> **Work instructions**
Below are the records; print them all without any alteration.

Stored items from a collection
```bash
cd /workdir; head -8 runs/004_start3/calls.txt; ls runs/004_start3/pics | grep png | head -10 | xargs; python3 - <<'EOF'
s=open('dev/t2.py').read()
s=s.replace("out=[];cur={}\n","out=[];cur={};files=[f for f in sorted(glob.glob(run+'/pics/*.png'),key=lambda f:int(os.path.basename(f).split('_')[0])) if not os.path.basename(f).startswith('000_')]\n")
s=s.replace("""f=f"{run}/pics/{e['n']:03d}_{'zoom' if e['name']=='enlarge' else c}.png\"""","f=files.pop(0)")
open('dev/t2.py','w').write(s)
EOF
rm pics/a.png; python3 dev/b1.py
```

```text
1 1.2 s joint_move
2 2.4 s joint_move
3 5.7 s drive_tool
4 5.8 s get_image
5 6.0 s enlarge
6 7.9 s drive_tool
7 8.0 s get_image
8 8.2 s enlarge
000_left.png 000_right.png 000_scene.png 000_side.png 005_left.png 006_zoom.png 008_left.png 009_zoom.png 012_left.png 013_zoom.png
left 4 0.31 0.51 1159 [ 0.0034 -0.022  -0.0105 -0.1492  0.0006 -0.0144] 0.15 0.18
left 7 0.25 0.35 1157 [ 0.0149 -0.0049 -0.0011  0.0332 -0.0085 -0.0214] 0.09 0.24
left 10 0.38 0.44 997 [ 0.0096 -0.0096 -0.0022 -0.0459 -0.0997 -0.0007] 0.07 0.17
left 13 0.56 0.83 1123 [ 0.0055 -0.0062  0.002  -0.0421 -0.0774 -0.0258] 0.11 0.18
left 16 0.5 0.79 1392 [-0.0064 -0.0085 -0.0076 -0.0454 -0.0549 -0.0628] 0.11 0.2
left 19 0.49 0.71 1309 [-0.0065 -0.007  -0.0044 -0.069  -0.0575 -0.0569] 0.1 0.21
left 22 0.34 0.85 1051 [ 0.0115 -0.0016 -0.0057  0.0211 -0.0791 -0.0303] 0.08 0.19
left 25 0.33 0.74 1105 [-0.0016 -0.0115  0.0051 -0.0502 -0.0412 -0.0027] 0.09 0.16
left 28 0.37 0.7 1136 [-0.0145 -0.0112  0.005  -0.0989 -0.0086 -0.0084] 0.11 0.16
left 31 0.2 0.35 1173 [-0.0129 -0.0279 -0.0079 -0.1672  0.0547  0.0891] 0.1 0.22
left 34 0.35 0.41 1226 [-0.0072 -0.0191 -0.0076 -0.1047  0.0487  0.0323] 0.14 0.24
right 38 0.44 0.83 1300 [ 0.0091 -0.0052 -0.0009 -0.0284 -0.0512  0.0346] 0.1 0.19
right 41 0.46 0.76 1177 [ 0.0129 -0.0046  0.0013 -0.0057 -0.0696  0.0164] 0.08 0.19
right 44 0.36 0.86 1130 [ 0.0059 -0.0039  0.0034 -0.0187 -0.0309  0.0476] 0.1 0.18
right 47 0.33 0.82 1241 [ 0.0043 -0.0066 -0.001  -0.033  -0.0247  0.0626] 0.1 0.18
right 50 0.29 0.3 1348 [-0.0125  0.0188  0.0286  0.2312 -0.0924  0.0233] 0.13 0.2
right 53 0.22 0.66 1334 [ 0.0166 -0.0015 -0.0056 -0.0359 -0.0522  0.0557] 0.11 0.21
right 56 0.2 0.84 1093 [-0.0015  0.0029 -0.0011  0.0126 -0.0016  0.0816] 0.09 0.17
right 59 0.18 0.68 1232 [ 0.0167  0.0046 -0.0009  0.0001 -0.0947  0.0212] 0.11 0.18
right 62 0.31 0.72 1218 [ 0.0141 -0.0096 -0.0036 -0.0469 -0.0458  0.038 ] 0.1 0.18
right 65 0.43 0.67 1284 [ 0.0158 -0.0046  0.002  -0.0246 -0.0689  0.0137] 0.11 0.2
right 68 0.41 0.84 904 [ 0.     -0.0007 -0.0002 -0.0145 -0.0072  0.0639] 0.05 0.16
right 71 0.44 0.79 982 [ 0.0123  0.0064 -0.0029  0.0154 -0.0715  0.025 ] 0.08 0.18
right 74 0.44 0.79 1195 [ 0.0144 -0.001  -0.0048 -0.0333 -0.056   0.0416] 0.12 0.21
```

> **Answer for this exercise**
```bash
cd /workdir; head -8 runs/004_start3/calls.txt; ls runs/004_start3/pics | grep png | head -10 | xargs; python3 - <<'EOF'
s=open('dev/t2.py').read()
s=s.replace("out=[];cur={}\n","out=[];cur={};files=[f for f in sorted(glob.glob(run+'/pics/*.png'),key=lambda f:int(os.path.basename(f).split('_')[0])) if not os.path.basename(f).startswith('000_')]\n")
s=s.replace("""f=f"{run}/pics/{e['n']:03d}_{'zoom' if e['name']=='enlarge' else c}.png\"""","f=files.pop(0)")
open('dev/t2.py','w').write(s)
EOF
rm pics/a.png; python3 dev/b1.py
```

```text
1 1.2 s joint_move
2 2.4 s joint_move
3 5.7 s drive_tool
4 5.8 s get_image
5 6.0 s enlarge
6 7.9 s drive_tool
7 8.0 s get_image
8 8.2 s enlarge
000_left.png 000_right.png 000_scene.png 000_side.png 005_left.png 006_zoom.png 008_left.png 009_zoom.png 012_left.png 013_zoom.png
left 4 0.31 0.51 1159 [ 0.0034 -0.022  -0.0105 -0.1492  0.0006 -0.0144] 0.15 0.18
left 7 0.25 0.35 1157 [ 0.0149 -0.0049 -0.0011  0.0332 -0.0085 -0.0214] 0.09 0.24
left 10 0.38 0.44 997 [ 0.0096 -0.0096 -0.0022 -0.0459 -0.0997 -0.0007] 0.07 0.17
left 13 0.56 0.83 1123 [ 0.0055 -0.0062  0.002  -0.0421 -0.0774 -0.0258] 0.11 0.18
left 16 0.5 0.79 1392 [-0.0064 -0.0085 -0.0076 -0.0454 -0.0549 -0.0628] 0.11 0.2
left 19 0.49 0.71 1309 [-0.0065 -0.007  -0.0044 -0.069  -0.0575 -0.0569] 0.1 0.21
left 22 0.34 0.85 1051 [ 0.0115 -0.0016 -0.0057  0.0211 -0.0791 -0.0303] 0.08 0.19
left 25 0.33 0.74 1105 [-0.0016 -0.0115  0.0051 -0.0502 -0.0412 -0.0027] 0.09 0.16
left 28 0.37 0.7 1136 [-0.0145 -0.0112  0.005  -0.0989 -0.0086 -0.0084] 0.11 0.16
left 31 0.2 0.35 1173 [-0.0129 -0.0279 -0.0079 -0.1672  0.0547  0.0891] 0.1 0.22
left 34 0.35 0.41 1226 [-0.0072 -0.0191 -0.0076 -0.1047  0.0487  0.0323] 0.14 0.24
right 38 0.44 0.83 1300 [ 0.0091 -0.0052 -0.0009 -0.0284 -0.0512  0.0346] 0.1 0.19
right 41 0.46 0.76 1177 [ 0.0129 -0.0046  0.0013 -0.0057 -0.0696  0.0164] 0.08 0.19
right 44 0.36 0.86 1130 [ 0.0059 -0.0039  0.0034 -0.0187 -0.0309  0.0476] 0.1 0.18
right 47 0.33 0.82 1241 [ 0.0043 -0.0066 -0.001  -0.033  -0.0247  0.0626] 0.1 0.18
right 50 0.29 0.3 1348 [-0.0125  0.0188  0.0286  0.2312 -0.0924  0.0233] 0.13 0.2
right 53 0.22 0.66 1334 [ 0.0166 -0.0015 -0.0056 -0.0359 -0.0522  0.0557] 0.11 0.21
right 56 0.2 0.84 1093 [-0.0015  0.0029 -0.0011  0.0126 -0.0016  0.0816] 0.09 0.17
right 59 0.18 0.68 1232 [ 0.0167  0.0046 -0.0009  0.0001 -0.0947  0.0212] 0.11 0.18
right 62 0.31 0.72 1218 [ 0.0141 -0.0096 -0.0036 -0.0469 -0.0458  0.038 ] 0.1 0.18
right 65 0.43 0.67 1284 [ 0.0158 -0.0046  0.002  -0.0246 -0.0689  0.0137] 0.11 0.2
right 68 0.41 0.84 904 [ 0.     -0.0007 -0.0002 -0.0145 -0.0072  0.0639] 0.05 0.16
right 71 0.44 0.79 982 [ 0.0123  0.0064 -0.0029  0.0154 -0.0715  0.025 ] 0.08 0.18
right 74 0.44 0.79 1195 [ 0.0144 -0.001  -0.0048 -0.0333 -0.056   0.0416] 0.12 0.21
```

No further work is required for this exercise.